Exerpt from “Dissonance”
“You know he’s not getting any better, right?” Amy leaned forward onto the table with crossed arms. Her brother, Wallace, sat blank faced across from her. Their coffees were still warm, steam rising from the cups next to them.
“What kind of a question is that?” He said, his hands under the table. His thumb nail was slowly eviscerating the cuticle on his index finger. “I’m not a child. I know what stage 4 means.”
“Wally. Come on,” she said, her tone softening. “I know you know what’s going on.” A deep sigh, a glance at her hands. “I- I just want you to take this seriously. Because, you know, we may not have that much time left to-”
Wallace pulled his hand up and rested it on hers as her voice wavered. She closed her eyes and took another deep breath. A few tears that had welled up in her eyes dropped onto her sweater, forming little dark circles. “He doesn’t deserve much more from us, but he is still our grandfather,” she said quietly to the table.
They both fell silent for a moment. The waitress, who had just approached and then quickly turned away when she saw Amy’s head hung low, craned her neck around the counter to evaluate the situation. The bell hung by the door clangs and a loud group walked into the coffee shop.
“You’re right,” he said after a while, pulling his hand back and picking up his coffee. “He doesn’t deserve much more from us.”
There was hatred in his voice: true, unrelenting anger. While he sipped his coffee, Amy stared at him silently, not bothering to wipe her face off.
“Are we ready to order?” the waitress appeared with a tense smile. Amy and Wallace didn’t respond for a moment, just staring at each other. The waitress flipped the page of her notebook and tucked a strand of hair behind her ears, turning slightly red from the discomfort.
“We’ll just need another minute,” Amy said, not looking away from Wallace.
“Ok, great! I’ll be back in a bit!” the waitress said and jogged away. He sipped his coffee, thumb and forefinger rubbing together in anxious circles.
“Still not taking care of that anxiety?” she said pointedly. When she felt like this, her face went placid and unreadable. Wallace, like his father, knitted his brow together and chewed his lip and tapped his foot in a nervous rhythm. He tried to compose himself by leaning back in his chair. He might be nervous, but she was changing the subject. She always beat around the bush when she wasn’t telling him something important.
“What else?” He asked her, trying to steel his expression. The light shifted outside the window as a cloud drifted across the sun, and the front door opened, jingling a bell. Amy studied his face, the thick blond hair that curled around his shoulders and dark eyes that gave everything away. The dark circles under his eyes that had been there since childhood had deepened in the past year, presumably because of work. He had told her almost nothing about his personal life in past months, a stark contrast between the days when he would barge into her room without knocking and tell her everything, legs up against the wall and arms gesturing wildly in the air.
“There’s nothing else, Wally,” she said, wiping her face with her sweater sleeve. “If you need something else besides responsibility, I think that’s on you.”
He scoffed and shook his head.
“Responsibility?

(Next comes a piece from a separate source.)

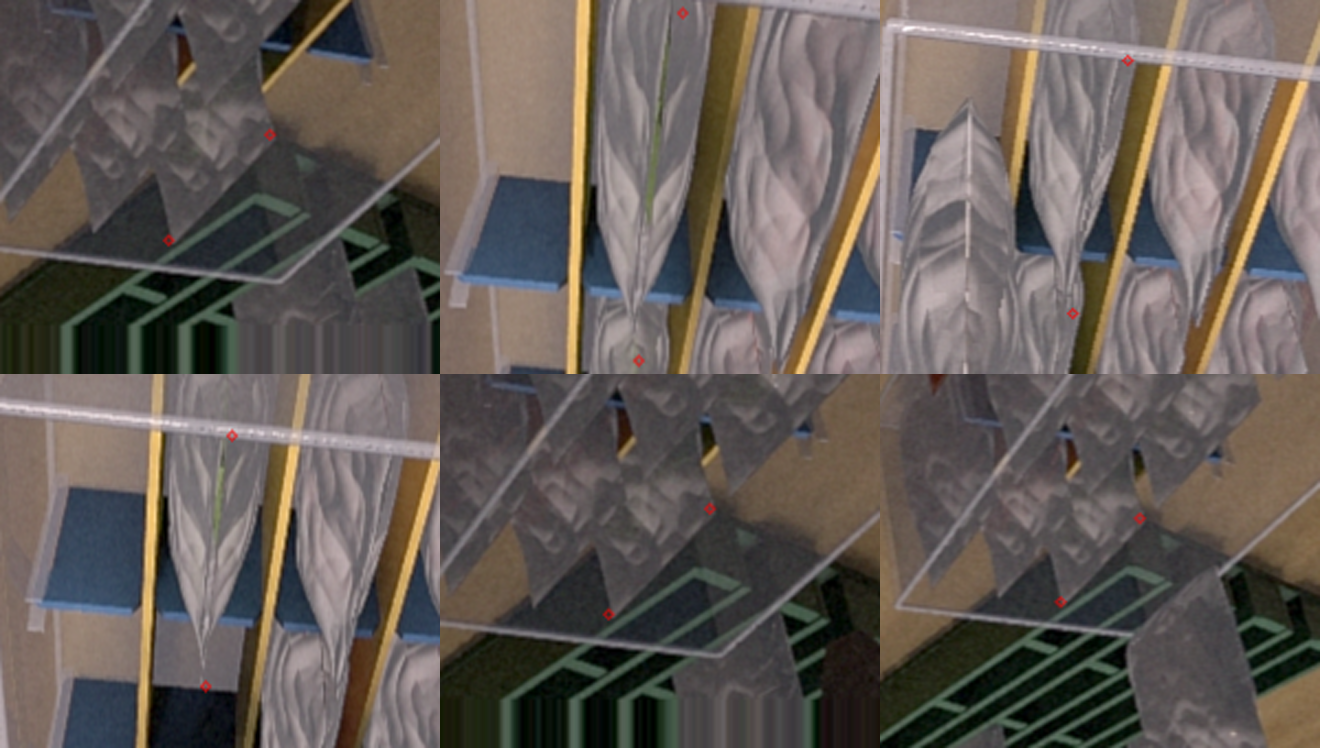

Family responsibility? Unbelievable.”
Scooting his chair back, he stood and put his hands in his pockets. “I’m not doing this with him, or frankly, with you.”
“Wally-” She started but he was already pushing the chair back in and starting to walk away. “That’s fucking unbelievable,” she mumbled under her breath as she pulled out her wallet to find some cash. The waitress peeked around the corner as Amy threw her scarf around her neck and left $10 on the table. The bell clanged as she slammed the door behind her.